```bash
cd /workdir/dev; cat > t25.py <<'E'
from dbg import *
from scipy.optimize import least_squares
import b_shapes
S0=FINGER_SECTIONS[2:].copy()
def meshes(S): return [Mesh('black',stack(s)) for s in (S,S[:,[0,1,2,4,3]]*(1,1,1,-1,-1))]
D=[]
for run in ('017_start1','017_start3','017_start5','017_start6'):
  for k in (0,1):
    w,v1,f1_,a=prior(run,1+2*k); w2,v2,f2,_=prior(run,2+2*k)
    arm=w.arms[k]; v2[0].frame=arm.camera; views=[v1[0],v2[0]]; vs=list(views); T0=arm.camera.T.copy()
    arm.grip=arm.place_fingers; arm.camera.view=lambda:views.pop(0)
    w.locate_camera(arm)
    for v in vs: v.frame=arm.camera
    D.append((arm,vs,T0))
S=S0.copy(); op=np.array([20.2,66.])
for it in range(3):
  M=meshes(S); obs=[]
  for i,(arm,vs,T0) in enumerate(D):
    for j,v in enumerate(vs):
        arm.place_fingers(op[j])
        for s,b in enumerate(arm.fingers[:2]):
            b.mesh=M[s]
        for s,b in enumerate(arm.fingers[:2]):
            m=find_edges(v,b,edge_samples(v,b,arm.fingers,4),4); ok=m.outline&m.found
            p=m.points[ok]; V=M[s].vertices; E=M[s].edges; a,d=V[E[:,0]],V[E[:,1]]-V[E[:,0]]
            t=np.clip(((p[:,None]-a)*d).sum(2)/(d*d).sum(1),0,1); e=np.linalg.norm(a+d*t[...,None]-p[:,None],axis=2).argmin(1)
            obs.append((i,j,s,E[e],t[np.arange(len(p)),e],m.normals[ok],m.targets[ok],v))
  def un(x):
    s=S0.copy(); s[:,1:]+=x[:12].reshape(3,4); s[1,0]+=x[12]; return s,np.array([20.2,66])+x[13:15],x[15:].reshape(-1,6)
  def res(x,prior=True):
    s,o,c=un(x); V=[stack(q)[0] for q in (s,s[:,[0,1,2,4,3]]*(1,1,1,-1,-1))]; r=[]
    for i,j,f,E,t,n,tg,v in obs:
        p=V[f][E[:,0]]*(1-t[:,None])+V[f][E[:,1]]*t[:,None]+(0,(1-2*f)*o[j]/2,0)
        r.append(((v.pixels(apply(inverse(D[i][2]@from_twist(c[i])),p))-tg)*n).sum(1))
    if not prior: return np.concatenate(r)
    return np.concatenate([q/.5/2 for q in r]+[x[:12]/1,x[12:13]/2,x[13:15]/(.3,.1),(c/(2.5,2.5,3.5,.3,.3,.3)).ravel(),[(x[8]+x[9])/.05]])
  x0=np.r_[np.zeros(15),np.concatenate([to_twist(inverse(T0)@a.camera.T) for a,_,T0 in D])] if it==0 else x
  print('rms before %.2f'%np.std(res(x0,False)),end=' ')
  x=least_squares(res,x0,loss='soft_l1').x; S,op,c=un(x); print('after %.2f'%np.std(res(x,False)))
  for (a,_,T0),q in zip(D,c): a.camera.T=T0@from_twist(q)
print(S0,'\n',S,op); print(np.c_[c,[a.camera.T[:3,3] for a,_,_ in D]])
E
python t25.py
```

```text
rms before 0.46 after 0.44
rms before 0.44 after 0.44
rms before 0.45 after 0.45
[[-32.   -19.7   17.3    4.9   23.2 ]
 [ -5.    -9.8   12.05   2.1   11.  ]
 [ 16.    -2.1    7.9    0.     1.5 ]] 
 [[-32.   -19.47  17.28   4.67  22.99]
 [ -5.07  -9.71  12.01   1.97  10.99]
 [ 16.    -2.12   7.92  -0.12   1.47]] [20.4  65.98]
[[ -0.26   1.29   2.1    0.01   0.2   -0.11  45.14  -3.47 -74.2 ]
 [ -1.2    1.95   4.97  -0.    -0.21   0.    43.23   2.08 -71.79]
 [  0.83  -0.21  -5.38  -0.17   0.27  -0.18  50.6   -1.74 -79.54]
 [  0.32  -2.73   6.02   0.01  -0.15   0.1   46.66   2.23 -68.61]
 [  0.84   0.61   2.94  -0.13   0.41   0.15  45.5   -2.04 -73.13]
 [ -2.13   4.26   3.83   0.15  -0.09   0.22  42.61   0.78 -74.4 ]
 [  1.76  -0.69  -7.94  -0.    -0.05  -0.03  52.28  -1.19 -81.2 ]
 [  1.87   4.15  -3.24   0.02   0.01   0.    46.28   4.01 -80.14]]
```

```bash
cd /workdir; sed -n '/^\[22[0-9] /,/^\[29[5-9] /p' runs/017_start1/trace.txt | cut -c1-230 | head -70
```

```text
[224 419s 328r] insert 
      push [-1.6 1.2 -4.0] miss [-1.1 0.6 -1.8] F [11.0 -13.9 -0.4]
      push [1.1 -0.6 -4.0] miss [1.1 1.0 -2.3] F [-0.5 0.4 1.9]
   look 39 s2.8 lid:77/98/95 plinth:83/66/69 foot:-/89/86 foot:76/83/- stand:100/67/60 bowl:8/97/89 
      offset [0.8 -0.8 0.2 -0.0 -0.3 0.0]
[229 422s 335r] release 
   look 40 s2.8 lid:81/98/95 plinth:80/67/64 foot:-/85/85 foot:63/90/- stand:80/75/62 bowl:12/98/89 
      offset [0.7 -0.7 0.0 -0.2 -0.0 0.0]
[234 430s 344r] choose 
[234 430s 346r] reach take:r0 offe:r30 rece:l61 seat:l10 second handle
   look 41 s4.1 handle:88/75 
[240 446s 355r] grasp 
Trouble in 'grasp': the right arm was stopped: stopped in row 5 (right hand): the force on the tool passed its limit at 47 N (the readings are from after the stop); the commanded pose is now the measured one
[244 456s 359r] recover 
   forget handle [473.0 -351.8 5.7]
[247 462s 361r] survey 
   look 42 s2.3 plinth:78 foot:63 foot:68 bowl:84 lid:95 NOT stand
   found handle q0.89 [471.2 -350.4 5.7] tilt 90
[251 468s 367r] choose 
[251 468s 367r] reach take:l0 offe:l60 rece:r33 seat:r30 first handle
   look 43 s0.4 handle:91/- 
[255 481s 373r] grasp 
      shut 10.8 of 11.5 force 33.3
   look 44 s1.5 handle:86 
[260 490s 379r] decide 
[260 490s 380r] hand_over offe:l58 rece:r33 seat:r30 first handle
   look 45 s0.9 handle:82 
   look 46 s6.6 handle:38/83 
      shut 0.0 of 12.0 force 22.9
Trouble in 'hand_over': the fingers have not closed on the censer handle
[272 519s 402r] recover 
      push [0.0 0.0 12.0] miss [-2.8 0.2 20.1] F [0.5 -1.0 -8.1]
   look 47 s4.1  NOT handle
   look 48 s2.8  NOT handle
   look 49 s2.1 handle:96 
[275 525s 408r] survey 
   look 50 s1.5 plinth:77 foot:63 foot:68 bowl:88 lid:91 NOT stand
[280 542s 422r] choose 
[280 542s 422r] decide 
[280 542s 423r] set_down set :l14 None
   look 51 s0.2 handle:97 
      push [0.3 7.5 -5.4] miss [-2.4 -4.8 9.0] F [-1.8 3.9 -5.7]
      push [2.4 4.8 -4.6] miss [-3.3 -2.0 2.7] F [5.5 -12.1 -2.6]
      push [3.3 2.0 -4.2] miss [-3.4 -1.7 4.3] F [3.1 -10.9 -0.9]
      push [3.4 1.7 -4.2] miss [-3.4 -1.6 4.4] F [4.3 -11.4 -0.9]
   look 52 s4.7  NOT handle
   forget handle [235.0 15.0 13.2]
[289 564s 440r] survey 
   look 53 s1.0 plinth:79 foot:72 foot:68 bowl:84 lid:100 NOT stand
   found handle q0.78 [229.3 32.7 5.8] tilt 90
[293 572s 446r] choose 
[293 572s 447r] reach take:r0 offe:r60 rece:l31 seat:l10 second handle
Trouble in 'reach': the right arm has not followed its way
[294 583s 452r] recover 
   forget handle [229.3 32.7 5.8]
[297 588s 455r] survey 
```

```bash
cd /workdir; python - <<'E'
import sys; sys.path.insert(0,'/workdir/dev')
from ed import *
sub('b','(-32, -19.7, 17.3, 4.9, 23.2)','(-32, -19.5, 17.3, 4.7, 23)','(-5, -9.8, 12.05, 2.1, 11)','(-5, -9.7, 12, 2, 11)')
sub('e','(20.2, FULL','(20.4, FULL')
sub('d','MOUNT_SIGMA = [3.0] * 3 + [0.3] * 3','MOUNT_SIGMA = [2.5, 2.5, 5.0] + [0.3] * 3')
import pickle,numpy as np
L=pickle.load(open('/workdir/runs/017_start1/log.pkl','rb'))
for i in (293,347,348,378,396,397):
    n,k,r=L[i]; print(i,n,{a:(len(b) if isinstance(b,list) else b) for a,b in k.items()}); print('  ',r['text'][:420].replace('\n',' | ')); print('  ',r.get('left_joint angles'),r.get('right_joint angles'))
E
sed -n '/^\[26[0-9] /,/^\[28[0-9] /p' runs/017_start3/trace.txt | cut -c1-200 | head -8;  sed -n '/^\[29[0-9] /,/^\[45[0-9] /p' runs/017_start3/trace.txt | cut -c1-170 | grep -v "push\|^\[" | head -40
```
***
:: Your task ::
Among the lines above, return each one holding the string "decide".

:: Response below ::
[260 490s 379r] decide 
[280 542s 422r] decide 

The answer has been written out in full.